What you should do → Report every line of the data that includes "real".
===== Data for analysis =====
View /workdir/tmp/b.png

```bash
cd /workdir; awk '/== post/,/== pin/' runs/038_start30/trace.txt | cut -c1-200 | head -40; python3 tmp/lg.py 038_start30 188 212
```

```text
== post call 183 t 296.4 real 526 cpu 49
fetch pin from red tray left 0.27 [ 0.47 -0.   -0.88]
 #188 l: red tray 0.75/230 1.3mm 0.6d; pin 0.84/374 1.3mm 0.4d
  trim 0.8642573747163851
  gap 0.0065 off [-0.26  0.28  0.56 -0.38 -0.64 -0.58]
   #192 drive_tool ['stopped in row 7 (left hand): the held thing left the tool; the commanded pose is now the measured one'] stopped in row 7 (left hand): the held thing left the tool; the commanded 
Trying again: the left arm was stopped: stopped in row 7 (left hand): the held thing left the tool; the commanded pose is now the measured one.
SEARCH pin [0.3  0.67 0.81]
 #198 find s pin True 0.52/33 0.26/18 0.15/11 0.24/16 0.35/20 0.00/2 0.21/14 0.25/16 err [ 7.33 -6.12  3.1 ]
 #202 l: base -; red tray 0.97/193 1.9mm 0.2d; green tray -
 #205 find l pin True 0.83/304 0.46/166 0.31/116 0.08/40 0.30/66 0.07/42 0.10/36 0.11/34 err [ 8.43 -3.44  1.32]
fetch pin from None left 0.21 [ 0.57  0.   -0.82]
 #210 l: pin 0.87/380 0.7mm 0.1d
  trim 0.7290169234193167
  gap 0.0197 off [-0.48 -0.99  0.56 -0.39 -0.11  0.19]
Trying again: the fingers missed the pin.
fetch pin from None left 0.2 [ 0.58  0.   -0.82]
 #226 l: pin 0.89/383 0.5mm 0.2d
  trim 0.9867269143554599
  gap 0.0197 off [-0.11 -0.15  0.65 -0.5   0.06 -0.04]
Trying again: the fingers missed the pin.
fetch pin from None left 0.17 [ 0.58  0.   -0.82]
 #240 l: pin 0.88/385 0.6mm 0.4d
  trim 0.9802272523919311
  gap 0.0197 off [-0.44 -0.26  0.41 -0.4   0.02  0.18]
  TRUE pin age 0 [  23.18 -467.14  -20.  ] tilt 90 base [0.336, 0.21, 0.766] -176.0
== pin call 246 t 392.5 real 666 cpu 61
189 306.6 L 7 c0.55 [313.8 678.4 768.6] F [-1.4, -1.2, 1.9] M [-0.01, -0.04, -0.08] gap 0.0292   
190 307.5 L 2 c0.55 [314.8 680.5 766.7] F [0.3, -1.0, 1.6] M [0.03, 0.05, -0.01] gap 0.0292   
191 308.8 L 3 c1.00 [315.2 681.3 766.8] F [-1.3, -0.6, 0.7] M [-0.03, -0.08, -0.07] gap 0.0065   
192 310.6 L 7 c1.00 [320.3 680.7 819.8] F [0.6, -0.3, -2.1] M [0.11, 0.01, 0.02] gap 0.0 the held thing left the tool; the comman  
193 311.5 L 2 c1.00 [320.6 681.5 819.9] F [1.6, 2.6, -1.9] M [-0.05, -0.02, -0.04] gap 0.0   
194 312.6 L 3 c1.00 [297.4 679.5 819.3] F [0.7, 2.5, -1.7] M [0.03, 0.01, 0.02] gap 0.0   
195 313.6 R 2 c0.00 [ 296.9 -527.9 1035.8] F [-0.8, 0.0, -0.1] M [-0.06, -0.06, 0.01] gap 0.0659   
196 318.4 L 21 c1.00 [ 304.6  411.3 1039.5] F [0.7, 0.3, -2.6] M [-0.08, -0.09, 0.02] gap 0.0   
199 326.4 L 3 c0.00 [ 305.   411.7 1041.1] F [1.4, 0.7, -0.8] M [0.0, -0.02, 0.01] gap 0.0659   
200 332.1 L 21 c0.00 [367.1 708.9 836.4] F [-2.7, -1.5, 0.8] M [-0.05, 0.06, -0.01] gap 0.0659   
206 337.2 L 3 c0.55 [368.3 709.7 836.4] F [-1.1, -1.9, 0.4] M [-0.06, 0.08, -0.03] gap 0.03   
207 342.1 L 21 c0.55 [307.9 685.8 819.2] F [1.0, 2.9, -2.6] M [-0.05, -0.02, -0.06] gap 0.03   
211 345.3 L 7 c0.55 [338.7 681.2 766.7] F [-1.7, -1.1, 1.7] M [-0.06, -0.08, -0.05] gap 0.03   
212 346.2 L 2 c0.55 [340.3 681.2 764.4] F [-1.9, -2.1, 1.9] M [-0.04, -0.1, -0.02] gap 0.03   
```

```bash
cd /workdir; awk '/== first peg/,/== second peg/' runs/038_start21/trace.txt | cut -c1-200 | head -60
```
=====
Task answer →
== post call 183 t 296.4 real 526 cpu 49
== pin call 246 t 392.5 real 666 cpu 61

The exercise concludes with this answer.